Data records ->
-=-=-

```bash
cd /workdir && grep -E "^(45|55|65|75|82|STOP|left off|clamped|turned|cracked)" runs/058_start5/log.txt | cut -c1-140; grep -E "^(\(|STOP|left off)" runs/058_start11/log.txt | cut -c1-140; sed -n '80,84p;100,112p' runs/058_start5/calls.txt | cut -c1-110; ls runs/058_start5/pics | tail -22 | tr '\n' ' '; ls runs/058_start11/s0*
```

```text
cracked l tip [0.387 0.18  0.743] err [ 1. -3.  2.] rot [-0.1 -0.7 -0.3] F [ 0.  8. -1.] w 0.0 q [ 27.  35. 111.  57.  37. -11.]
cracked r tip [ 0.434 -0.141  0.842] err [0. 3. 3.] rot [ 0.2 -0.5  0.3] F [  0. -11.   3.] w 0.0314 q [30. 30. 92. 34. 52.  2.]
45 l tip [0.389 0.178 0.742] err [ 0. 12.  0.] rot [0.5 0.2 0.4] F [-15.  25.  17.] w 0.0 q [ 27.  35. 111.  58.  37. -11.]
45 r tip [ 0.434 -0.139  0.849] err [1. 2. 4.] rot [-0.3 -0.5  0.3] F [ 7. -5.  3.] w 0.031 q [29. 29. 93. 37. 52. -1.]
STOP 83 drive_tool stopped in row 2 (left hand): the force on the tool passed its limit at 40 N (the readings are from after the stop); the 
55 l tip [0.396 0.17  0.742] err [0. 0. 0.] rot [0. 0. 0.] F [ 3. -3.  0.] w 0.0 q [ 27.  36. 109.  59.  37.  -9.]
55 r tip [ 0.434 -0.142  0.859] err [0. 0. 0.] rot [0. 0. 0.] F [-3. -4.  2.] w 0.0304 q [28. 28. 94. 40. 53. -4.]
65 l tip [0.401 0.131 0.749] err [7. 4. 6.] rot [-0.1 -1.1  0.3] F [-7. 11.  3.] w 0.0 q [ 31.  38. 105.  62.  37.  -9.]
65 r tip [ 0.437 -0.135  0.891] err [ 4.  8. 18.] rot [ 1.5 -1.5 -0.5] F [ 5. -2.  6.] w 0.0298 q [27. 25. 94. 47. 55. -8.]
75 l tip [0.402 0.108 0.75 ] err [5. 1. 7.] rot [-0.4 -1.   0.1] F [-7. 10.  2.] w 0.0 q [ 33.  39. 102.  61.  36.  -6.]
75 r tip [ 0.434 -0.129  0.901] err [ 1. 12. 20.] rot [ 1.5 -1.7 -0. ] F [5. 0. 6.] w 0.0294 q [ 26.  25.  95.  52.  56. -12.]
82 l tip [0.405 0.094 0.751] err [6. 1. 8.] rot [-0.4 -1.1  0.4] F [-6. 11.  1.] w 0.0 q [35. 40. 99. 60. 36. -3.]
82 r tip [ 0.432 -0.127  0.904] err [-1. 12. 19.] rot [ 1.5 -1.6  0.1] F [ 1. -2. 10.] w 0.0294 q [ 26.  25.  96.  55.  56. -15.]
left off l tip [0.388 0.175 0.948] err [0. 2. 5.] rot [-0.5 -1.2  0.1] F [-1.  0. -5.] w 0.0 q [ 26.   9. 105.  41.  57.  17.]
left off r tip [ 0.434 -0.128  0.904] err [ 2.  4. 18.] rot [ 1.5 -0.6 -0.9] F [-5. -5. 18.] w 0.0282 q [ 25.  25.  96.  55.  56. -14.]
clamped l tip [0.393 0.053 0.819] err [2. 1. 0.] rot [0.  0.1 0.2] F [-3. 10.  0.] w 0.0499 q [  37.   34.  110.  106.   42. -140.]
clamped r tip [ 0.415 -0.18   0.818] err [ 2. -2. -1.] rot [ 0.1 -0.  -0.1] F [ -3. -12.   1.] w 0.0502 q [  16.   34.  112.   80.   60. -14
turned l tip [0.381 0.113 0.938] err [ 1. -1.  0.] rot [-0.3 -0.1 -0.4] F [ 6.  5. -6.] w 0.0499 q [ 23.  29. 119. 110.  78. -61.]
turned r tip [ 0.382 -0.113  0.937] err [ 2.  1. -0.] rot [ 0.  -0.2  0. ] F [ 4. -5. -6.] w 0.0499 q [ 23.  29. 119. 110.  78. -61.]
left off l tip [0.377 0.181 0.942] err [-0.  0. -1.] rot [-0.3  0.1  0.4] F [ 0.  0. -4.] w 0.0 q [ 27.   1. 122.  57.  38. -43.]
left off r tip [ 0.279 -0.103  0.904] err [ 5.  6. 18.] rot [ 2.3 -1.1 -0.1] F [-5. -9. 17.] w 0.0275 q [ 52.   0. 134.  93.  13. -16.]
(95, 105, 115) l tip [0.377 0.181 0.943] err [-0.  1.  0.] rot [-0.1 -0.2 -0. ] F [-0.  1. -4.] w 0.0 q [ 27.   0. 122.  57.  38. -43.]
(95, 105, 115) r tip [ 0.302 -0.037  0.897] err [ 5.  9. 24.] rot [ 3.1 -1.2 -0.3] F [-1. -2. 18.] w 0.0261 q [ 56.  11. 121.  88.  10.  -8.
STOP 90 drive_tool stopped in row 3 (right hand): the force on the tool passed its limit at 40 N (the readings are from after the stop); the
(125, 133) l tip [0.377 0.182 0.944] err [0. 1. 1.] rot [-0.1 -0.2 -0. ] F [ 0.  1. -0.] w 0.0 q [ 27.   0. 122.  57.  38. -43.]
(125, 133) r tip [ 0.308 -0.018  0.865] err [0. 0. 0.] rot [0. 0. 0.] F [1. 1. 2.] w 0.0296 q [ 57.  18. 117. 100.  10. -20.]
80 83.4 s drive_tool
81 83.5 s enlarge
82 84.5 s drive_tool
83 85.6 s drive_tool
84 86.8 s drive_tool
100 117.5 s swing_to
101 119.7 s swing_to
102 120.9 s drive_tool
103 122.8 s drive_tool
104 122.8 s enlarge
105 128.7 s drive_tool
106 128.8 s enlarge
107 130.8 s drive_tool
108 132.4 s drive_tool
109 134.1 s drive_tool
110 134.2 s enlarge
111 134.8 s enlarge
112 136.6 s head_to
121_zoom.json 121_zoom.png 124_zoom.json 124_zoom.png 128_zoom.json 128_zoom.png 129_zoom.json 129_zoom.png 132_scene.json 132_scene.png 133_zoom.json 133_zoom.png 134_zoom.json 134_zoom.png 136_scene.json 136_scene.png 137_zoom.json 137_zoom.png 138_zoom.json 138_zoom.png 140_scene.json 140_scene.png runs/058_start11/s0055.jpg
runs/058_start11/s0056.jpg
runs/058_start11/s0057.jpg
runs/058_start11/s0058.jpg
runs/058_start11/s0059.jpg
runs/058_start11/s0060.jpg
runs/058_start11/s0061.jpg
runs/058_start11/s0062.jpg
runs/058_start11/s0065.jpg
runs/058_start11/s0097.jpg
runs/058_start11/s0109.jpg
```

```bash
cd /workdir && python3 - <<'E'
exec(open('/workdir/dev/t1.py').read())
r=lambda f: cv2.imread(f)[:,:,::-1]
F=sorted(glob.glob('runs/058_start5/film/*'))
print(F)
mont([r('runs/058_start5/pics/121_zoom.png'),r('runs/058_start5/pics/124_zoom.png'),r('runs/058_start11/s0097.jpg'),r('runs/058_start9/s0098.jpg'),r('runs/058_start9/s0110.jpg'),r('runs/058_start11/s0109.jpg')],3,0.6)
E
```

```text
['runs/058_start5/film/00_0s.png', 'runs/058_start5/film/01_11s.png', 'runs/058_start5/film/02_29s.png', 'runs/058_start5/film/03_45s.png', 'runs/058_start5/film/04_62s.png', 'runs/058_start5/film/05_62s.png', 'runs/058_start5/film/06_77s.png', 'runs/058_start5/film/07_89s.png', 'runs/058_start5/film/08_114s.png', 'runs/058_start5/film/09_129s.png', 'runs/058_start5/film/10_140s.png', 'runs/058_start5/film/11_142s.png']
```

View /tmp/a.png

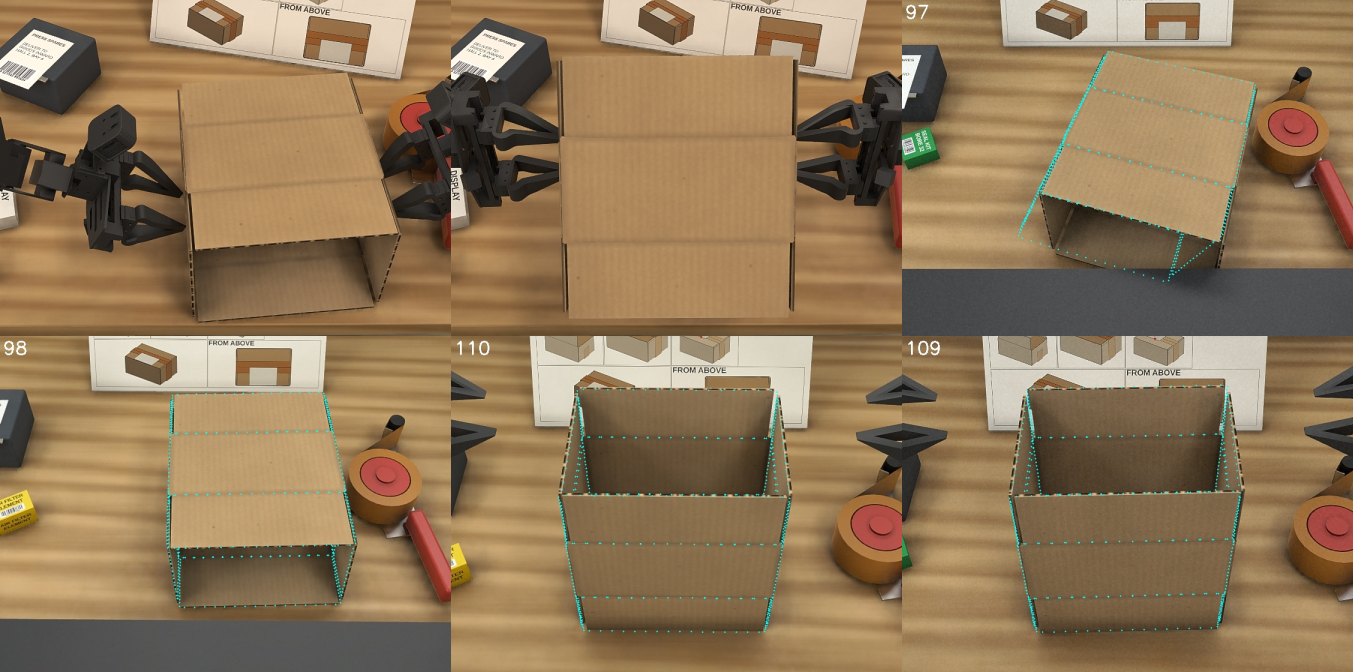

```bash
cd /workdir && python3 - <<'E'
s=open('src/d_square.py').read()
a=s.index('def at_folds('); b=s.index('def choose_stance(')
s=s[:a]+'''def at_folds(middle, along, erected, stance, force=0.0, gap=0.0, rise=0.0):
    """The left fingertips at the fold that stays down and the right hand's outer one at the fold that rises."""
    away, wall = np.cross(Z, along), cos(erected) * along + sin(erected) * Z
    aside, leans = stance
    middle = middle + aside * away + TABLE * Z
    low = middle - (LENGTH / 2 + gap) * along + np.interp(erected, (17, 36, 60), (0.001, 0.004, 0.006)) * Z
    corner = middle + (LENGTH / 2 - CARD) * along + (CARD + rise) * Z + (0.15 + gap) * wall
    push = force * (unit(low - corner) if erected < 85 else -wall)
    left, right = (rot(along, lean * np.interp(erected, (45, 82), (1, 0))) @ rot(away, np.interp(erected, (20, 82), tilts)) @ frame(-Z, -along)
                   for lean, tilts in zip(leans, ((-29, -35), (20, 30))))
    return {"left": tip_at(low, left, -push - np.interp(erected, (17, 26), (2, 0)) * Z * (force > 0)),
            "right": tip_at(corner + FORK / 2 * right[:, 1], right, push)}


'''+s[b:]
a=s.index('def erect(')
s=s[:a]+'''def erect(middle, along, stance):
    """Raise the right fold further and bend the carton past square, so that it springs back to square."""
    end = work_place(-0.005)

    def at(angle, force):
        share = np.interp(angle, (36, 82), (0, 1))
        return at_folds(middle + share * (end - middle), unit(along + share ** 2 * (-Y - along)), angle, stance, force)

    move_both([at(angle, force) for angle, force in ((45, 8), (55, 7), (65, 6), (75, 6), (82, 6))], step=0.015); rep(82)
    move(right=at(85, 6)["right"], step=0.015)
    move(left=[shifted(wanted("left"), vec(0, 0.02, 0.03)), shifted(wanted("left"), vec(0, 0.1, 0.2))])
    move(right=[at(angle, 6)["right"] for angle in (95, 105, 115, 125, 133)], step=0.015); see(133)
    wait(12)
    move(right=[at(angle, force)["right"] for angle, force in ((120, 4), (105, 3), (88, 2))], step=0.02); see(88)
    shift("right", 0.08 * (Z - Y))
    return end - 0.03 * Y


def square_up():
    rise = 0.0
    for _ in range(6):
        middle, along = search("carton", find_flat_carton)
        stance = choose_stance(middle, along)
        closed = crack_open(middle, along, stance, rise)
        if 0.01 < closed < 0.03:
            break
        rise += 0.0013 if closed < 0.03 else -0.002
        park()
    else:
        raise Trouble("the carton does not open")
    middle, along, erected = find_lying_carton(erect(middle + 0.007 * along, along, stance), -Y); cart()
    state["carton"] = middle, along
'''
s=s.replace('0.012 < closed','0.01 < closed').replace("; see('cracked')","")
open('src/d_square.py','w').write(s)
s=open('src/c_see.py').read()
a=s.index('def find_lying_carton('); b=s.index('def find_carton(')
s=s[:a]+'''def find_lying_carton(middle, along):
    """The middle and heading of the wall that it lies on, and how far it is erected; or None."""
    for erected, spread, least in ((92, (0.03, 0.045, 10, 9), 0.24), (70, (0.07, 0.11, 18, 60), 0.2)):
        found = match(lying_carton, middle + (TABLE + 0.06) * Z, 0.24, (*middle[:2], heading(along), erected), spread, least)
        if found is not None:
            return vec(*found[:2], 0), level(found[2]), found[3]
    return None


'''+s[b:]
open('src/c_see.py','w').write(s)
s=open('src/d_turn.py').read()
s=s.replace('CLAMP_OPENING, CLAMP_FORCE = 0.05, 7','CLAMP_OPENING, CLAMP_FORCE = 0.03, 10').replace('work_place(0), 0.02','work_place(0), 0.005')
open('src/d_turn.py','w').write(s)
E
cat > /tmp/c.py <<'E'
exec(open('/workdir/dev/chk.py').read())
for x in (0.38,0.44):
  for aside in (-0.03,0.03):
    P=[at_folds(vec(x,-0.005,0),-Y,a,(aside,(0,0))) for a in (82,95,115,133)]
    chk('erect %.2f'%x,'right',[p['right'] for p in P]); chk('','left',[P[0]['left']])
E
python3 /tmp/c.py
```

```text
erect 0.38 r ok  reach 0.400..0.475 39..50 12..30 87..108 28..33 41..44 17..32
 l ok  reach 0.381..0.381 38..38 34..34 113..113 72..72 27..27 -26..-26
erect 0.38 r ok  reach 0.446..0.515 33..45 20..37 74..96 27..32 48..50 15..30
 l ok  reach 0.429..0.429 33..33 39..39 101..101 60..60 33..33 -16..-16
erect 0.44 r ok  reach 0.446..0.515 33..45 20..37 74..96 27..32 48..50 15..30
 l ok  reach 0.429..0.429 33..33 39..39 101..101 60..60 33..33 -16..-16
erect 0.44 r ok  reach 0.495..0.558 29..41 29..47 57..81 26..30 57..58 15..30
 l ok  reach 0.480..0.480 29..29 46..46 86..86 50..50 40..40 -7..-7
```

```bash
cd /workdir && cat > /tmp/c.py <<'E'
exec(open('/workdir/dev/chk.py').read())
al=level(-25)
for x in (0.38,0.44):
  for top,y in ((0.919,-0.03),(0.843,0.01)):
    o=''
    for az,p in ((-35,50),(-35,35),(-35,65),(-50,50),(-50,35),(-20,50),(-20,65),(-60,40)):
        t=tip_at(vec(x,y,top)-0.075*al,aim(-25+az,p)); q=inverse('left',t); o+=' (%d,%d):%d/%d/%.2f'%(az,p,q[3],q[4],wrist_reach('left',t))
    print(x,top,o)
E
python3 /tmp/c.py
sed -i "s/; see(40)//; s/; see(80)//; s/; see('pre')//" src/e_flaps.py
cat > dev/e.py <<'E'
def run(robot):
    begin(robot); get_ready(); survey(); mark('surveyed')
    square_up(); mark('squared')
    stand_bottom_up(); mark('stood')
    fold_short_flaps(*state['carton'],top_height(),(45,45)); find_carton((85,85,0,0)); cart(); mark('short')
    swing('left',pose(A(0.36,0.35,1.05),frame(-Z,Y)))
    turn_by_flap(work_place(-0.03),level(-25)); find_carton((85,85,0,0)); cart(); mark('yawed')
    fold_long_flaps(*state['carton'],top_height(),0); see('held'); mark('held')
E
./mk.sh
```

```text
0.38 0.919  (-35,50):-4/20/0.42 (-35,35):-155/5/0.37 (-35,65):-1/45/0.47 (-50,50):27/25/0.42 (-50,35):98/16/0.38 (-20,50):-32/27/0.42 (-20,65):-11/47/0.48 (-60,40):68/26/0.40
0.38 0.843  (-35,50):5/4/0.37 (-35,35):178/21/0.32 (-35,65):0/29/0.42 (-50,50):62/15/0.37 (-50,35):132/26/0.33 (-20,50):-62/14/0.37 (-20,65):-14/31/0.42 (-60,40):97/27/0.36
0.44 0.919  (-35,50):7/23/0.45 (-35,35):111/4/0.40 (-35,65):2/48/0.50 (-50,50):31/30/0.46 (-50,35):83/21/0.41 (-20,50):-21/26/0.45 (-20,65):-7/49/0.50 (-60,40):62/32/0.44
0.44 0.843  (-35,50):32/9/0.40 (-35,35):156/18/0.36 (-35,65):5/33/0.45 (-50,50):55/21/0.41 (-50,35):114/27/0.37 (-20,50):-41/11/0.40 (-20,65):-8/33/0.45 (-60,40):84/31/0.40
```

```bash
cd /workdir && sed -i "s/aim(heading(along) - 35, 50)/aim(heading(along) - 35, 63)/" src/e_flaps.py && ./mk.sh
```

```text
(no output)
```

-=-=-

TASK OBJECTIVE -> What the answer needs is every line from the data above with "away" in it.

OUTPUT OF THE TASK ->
    away, wall = np.cross(Z, along), cos(erected) * along + sin(erected) * Z
    middle = middle + aside * away + TABLE * Z
    left, right = (rot(along, lean * np.interp(erected, (45, 82), (1, 0))) @ rot(away, np.interp(erected, (20, 82), tilts)) @ frame(-Z, -along)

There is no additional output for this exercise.